© JUNGE FREIHEIT Verlag GmbH & Co.  www.jungefreiheit.de    49/01 30. November 2001


Wehrmacht und Afghanistan
Die Gesichter des Krieges
Dieter Stein

Wer ist nicht überrascht von der atemberaubenden Entwicklung im Krieg gegen Afghanistan. Ja, wir wissen, daß es „Krieg gegen den Terror“ heißen muß. So lautet die propagandistische Formel, die uns tagtäglich eingehämmert wird. Noch vor wenigen Wochen hieß es, die Taliban-Kämpfer erwiesen sich als erstaunlich zäh. Doch nun hat die „Nordallianz“ den Gegner überrannt und die alten Herrscher bis auf einen südlichen Teil zürückgetrieben.

Hat Peter Scholl-Latour unrecht gehabt, als er in der JUNGEN FREIHEIT kurz nach den Anschlägen vom 11. September äußerte, die Amerikaner werden „aller Voraussicht nach ihren Feldzug nicht gewinnen“? Wie es jetzt aussieht, hatten sie Erfolg mit ihrem ununterbrochenen Bombardement des Landes am Hindukusch.

Aber wir können auch gar nicht sehen, was dort wirklich passiert. Es gibt eine, besonders von amerikanischen Medien betriebene (Selbst-) Zensur, die verhindert, daß Bilder gezeigt werden, die die Zweischneidigkeit dieses Krieges vor Augen führen. Bilder, die zeigen, wie sehr die Bestialität der afghanischen Kämpfer jenseits europäischer Vorstellungskraft liegt.

Da eröffnet just dieser Tage die überarbeitete Wehrmachtsausstellung ihre Pforten. In dezenterer, subitiler Weise werden die deutsche Armee des Zweiten Weltkrieges und ihre Soldaten unter den Verdacht eines „Vernichtungskrieges“ gesetzt. Konsequenzlos scheint diese Art der Geschichtsbewältigung, wenn dieselben, die diese Ausstellung und ihre Intentionen begrüßen, deutsche Soldaten partout in einen Krieg schicken wollen, in dem westliche Armeen Truppen unterstützen, die sich über die Vorwürfe gegen die Wehrmachtssoldaten amüsieren würden, weil sie es gewohnt sind, einen Krieg ohne Rücksicht auf so etwas aus ihrer Sicht Sentimentales wie die Genfer Konvention zu führen.

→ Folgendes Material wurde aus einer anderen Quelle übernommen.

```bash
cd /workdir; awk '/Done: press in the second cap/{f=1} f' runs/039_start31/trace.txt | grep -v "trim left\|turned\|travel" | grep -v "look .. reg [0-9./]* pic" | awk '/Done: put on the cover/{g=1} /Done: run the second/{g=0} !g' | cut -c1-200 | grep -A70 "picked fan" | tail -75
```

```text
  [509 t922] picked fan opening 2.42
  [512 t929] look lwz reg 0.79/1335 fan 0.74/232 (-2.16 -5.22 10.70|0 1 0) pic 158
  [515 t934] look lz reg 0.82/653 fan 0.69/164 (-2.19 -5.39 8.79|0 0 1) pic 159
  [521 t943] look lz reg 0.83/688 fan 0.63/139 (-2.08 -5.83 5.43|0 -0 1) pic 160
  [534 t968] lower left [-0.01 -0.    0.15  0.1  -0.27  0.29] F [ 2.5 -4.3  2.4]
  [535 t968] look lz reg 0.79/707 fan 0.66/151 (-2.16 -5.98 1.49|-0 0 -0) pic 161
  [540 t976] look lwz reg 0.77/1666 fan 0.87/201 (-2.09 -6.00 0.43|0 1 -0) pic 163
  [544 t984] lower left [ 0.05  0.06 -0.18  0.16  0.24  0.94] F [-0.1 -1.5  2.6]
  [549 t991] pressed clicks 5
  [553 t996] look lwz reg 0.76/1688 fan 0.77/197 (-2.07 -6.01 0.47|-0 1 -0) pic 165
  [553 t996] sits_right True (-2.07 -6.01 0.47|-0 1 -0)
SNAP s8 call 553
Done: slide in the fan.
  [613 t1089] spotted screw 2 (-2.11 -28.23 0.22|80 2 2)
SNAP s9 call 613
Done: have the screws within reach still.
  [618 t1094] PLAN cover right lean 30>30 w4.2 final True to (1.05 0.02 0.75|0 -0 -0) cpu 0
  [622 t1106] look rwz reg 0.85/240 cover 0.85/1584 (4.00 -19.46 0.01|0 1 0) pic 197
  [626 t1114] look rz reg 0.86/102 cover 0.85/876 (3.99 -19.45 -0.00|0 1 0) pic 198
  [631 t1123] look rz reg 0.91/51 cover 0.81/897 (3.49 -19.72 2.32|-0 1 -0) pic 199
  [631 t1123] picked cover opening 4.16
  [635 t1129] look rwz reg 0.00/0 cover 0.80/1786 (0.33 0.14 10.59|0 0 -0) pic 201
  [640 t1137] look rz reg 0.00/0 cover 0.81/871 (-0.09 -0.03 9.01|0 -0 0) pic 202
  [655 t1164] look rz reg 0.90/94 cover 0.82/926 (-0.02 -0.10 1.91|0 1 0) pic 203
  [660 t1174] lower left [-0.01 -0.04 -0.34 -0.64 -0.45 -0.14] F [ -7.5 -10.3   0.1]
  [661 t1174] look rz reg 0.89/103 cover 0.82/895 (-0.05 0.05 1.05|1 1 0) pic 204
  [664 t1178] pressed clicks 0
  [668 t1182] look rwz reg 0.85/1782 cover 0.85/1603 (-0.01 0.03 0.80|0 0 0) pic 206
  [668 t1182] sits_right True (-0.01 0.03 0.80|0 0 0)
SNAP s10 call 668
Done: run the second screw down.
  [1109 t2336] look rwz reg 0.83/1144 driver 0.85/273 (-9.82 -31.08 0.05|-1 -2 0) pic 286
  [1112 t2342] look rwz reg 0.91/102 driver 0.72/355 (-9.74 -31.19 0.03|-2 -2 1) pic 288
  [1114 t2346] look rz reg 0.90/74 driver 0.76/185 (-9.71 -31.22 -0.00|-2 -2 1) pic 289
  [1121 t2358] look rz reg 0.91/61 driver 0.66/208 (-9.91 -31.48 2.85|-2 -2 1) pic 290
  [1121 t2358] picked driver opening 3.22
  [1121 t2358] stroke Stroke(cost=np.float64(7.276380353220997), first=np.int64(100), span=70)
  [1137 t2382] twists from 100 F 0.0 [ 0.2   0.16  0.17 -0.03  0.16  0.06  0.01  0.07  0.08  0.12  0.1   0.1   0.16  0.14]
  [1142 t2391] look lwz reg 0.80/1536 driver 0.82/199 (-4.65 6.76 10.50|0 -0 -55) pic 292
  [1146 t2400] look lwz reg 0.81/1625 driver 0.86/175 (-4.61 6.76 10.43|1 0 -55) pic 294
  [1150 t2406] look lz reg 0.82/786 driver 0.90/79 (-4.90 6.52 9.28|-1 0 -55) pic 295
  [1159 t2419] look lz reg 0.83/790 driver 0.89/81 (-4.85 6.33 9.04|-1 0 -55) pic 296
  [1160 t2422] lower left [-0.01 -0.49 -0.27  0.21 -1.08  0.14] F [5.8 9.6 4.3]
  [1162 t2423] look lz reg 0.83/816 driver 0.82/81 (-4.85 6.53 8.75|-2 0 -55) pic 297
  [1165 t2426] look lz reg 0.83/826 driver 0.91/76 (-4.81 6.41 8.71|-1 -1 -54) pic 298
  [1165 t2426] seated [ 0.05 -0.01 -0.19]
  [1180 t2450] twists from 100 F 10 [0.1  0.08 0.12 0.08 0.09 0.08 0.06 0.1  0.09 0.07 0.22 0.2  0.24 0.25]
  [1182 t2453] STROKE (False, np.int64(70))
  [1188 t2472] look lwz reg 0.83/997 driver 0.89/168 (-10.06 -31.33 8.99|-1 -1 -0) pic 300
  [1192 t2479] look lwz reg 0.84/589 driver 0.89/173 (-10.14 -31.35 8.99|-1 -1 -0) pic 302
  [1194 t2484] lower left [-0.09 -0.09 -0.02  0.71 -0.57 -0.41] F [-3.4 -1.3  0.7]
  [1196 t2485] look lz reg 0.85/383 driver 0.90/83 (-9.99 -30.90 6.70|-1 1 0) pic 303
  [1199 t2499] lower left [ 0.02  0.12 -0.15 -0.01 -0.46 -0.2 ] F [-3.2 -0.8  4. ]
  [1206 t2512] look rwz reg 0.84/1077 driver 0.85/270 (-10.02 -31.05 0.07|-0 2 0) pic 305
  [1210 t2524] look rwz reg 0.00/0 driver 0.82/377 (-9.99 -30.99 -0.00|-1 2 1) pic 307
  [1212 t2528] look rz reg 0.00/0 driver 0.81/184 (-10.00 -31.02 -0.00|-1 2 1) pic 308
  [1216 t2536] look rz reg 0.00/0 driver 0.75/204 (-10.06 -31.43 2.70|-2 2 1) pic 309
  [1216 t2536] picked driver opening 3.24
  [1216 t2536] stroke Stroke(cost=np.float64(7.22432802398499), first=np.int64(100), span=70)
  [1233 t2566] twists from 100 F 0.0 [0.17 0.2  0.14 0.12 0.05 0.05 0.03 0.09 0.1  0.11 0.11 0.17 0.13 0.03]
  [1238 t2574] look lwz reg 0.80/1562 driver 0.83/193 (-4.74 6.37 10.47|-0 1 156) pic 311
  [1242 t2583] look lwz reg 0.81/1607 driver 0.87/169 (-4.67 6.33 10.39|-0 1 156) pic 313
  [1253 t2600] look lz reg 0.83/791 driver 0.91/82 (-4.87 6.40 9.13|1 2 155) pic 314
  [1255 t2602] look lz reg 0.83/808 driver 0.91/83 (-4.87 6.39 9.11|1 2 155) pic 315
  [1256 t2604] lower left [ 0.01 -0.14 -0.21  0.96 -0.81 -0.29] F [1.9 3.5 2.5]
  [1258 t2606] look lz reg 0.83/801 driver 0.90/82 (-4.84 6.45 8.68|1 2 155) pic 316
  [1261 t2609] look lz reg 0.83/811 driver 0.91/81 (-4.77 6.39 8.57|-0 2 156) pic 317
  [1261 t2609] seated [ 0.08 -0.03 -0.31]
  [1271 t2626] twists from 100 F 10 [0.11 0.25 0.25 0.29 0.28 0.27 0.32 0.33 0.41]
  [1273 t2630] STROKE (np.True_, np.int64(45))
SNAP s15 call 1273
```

Die Bilder sehen wir nicht.

Die Ritterlichkeit zwischen deutschen Soldaten auf der einen und polnischen oder russischen Soldaten auf der anderen Seite, die trotz schwerer Verfehlungen und Verletzungen des Kriegsvölkerrechts überwog und die nach seriöser Forschung wohlgemerkt weniger der deutschen Seite, sondern in erdrückender Zahl der sowjetischen Seite anzulasten ist, mutet idyllisch an gegenüber den archaischen Riten, die sich in Afghanistan Bahn brechen. Nur: hiervon erfahren wir nur in Ansätzen. Die Bilder sehen wir nicht.

Da ist beispielsweise von einem Aufstand im afghanischen Masar-i-Scharif die Rede, bei dem 500 Gefangene der Taliban in einer Meuterei versuchten, die Gewalt an sich zu reißen. Sie sollen durch Jagdbomber, Panzer und Gewehrfeuer niedergemacht worden sein, bis zum letzten Mann.

Wenn einem die jeweils neue afghanische Regierung unbequem zu werden droht, kann man gegebenenfalls die posthum aufgewärmten Kriegsverbrechen von „Nordallianz“-Kämpfern verwenden, um politischen Druck auszuüben. Zum Beispiel, falls amerikanische Ölkonzerne nicht zügig Baugenehmigungen für Pipelines erhalten.